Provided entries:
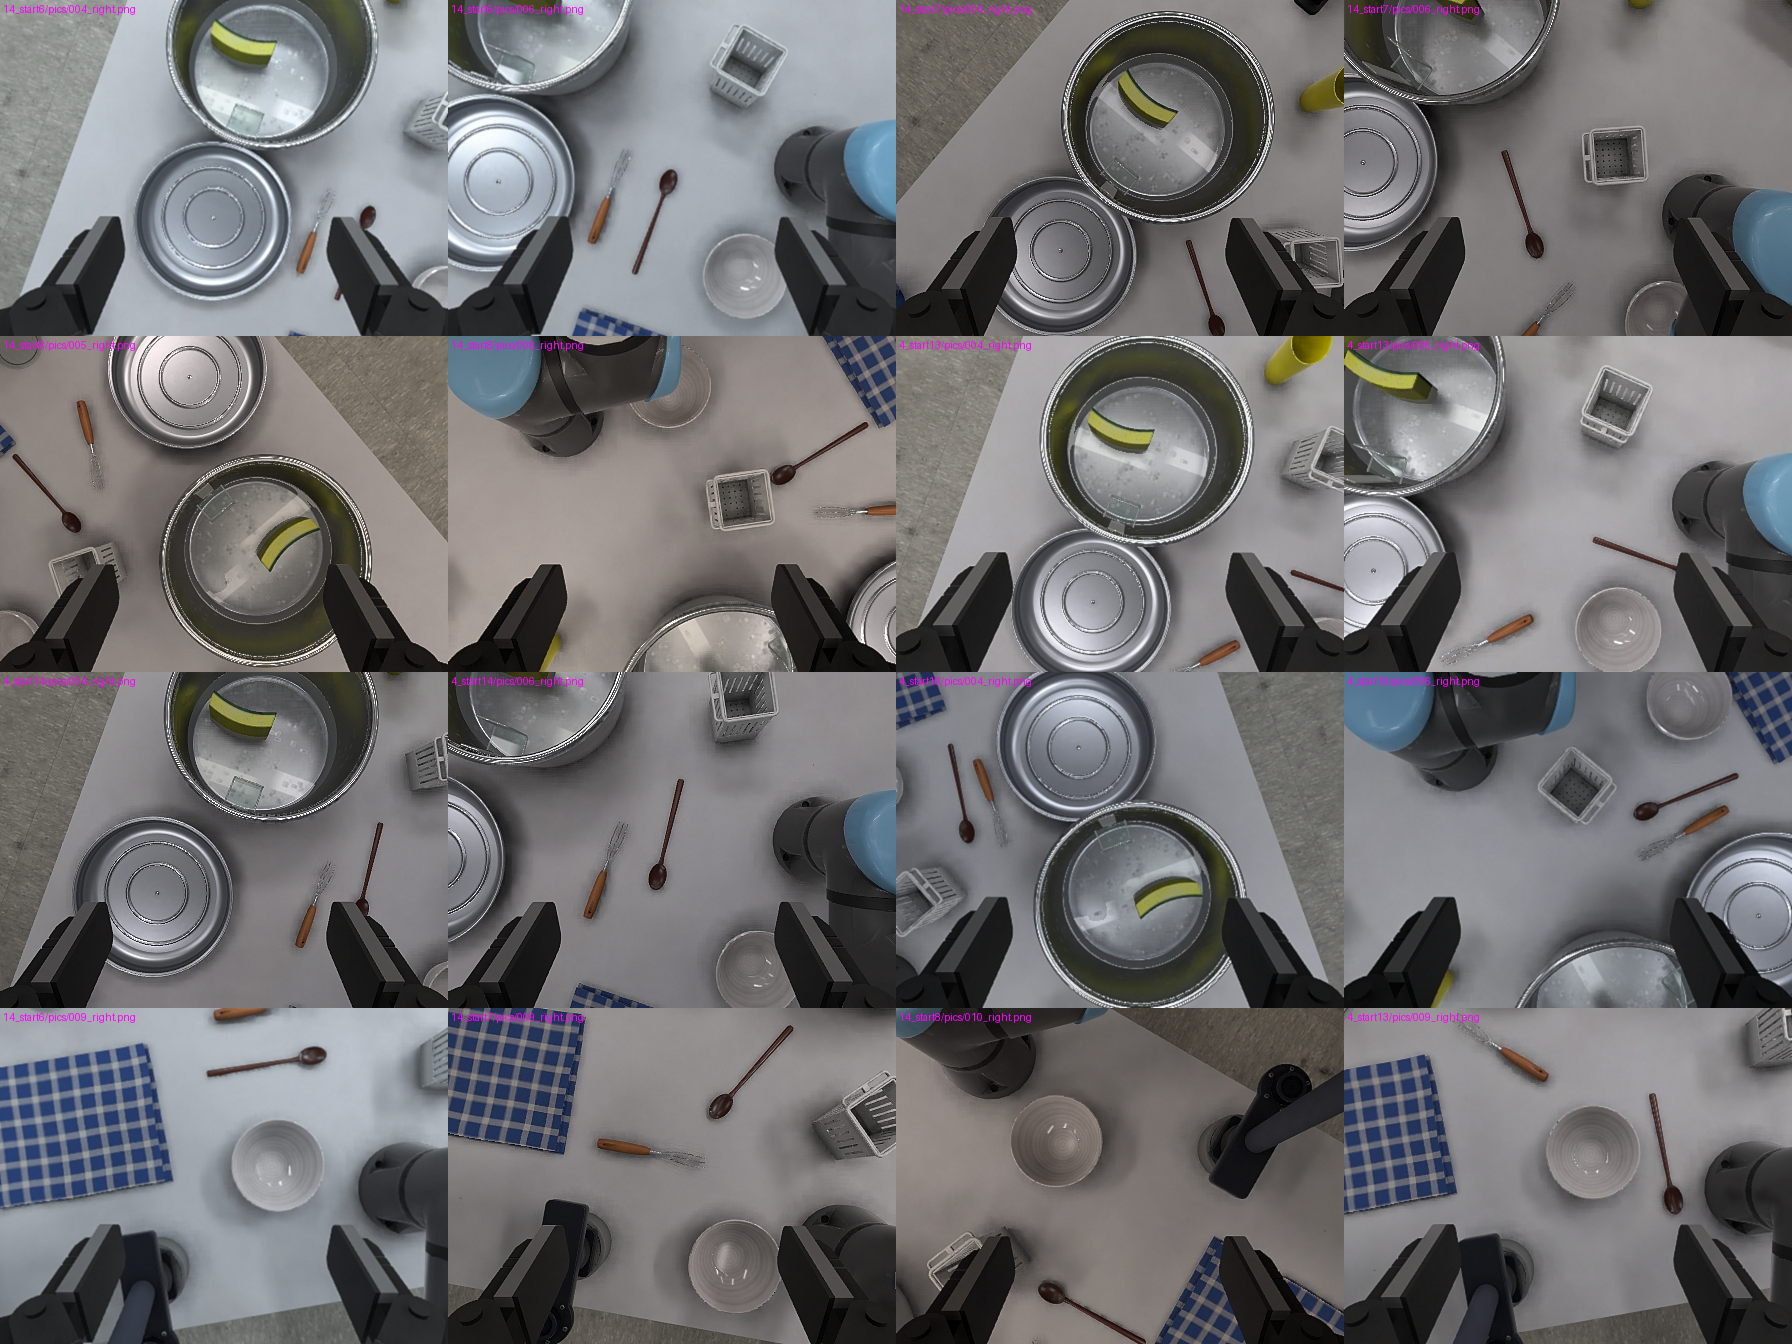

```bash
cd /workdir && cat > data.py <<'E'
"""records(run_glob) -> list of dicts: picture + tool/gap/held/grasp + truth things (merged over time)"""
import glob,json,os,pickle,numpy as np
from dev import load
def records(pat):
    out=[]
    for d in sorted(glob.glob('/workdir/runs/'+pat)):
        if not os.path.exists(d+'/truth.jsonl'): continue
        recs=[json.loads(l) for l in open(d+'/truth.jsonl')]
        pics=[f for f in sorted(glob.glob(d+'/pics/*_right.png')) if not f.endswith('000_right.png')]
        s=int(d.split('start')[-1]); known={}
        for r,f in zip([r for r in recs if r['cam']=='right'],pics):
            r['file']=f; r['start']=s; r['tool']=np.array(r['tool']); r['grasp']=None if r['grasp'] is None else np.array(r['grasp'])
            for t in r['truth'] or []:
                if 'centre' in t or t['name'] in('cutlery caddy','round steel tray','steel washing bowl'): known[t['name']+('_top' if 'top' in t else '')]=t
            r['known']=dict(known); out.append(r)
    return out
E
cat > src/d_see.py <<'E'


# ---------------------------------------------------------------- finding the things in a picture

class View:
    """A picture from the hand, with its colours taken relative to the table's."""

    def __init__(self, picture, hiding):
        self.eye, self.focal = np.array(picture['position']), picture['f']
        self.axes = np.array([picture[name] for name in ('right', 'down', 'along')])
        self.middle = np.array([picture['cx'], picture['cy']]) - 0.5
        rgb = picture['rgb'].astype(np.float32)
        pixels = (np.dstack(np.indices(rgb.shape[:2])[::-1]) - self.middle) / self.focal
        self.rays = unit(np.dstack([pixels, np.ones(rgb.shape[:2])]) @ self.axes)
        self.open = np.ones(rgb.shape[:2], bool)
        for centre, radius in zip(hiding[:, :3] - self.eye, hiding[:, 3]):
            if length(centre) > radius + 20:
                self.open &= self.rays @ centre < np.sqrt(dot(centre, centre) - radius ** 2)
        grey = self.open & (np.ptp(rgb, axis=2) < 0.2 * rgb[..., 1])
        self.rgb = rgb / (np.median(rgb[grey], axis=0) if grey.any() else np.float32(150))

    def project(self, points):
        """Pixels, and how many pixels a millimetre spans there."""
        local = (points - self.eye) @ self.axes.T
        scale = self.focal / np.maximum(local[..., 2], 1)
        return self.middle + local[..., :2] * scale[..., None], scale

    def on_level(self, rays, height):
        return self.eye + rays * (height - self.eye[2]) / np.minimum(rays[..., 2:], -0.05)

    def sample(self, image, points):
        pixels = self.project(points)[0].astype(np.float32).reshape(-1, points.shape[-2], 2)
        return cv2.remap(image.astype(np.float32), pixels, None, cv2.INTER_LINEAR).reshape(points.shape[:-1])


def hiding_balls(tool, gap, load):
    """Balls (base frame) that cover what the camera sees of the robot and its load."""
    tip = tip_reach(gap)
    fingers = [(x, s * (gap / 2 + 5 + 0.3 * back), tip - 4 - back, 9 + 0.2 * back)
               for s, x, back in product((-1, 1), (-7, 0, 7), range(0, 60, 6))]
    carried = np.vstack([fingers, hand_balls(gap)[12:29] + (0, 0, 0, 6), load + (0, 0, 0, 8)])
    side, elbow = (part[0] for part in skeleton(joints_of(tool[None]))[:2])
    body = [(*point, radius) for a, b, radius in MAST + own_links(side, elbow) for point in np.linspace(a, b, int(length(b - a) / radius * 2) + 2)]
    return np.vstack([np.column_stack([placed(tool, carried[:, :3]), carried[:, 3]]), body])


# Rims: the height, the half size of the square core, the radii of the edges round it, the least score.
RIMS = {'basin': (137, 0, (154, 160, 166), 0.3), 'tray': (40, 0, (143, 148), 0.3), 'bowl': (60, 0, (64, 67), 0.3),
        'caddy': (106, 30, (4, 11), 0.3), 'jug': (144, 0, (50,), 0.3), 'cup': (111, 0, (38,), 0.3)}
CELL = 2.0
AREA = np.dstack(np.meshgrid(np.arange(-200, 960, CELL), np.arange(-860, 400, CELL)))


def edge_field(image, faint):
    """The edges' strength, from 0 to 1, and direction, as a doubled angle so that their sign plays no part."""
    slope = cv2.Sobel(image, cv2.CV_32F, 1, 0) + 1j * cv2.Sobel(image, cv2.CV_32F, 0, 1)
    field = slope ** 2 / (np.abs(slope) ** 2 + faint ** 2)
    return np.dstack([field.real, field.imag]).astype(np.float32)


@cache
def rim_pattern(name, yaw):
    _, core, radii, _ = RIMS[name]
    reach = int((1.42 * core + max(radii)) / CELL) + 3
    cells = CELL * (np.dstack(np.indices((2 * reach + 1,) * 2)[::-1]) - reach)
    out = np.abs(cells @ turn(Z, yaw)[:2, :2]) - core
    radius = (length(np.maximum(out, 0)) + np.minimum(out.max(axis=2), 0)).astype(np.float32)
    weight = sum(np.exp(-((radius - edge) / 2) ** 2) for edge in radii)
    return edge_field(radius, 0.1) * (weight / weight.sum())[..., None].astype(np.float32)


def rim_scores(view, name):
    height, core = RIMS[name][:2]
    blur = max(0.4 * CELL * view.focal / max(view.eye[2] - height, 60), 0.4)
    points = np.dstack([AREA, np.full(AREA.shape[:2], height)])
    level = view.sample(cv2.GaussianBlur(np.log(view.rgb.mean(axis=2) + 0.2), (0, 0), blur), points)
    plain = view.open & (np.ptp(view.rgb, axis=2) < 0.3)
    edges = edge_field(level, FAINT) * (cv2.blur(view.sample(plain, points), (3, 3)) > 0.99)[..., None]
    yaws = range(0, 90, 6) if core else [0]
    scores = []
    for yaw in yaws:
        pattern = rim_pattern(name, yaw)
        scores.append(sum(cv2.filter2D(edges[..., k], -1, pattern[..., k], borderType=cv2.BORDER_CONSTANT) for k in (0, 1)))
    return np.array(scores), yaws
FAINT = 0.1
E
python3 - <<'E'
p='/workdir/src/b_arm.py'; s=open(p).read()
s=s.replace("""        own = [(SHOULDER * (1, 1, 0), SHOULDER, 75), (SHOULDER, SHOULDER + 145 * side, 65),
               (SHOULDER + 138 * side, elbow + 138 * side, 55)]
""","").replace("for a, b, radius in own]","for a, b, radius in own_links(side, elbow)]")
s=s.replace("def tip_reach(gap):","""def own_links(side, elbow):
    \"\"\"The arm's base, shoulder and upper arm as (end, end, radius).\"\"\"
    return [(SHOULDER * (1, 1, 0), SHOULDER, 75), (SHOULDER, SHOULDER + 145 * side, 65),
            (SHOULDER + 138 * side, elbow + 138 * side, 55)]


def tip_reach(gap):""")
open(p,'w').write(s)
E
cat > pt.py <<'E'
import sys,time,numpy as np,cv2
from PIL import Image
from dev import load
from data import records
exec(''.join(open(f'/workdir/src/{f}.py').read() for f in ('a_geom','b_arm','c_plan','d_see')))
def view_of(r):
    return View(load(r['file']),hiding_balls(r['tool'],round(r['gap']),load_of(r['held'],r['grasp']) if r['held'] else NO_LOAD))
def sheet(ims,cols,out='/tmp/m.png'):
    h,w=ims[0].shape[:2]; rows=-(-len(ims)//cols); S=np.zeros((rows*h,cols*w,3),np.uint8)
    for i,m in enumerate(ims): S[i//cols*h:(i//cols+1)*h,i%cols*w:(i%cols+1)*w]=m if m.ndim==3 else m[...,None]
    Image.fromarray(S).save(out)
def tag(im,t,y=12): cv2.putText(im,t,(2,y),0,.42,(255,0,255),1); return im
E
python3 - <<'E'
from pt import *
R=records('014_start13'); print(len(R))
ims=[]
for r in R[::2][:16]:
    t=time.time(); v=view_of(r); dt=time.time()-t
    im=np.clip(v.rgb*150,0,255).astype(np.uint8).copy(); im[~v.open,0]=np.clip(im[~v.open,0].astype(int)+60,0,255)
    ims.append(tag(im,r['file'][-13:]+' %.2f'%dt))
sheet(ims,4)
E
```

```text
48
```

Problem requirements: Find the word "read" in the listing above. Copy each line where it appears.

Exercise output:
p='/workdir/src/b_arm.py'; s=open(p).read()
exec(''.join(open(f'/workdir/src/{f}.py').read() for f in ('a_geom','b_arm','c_plan','d_see')))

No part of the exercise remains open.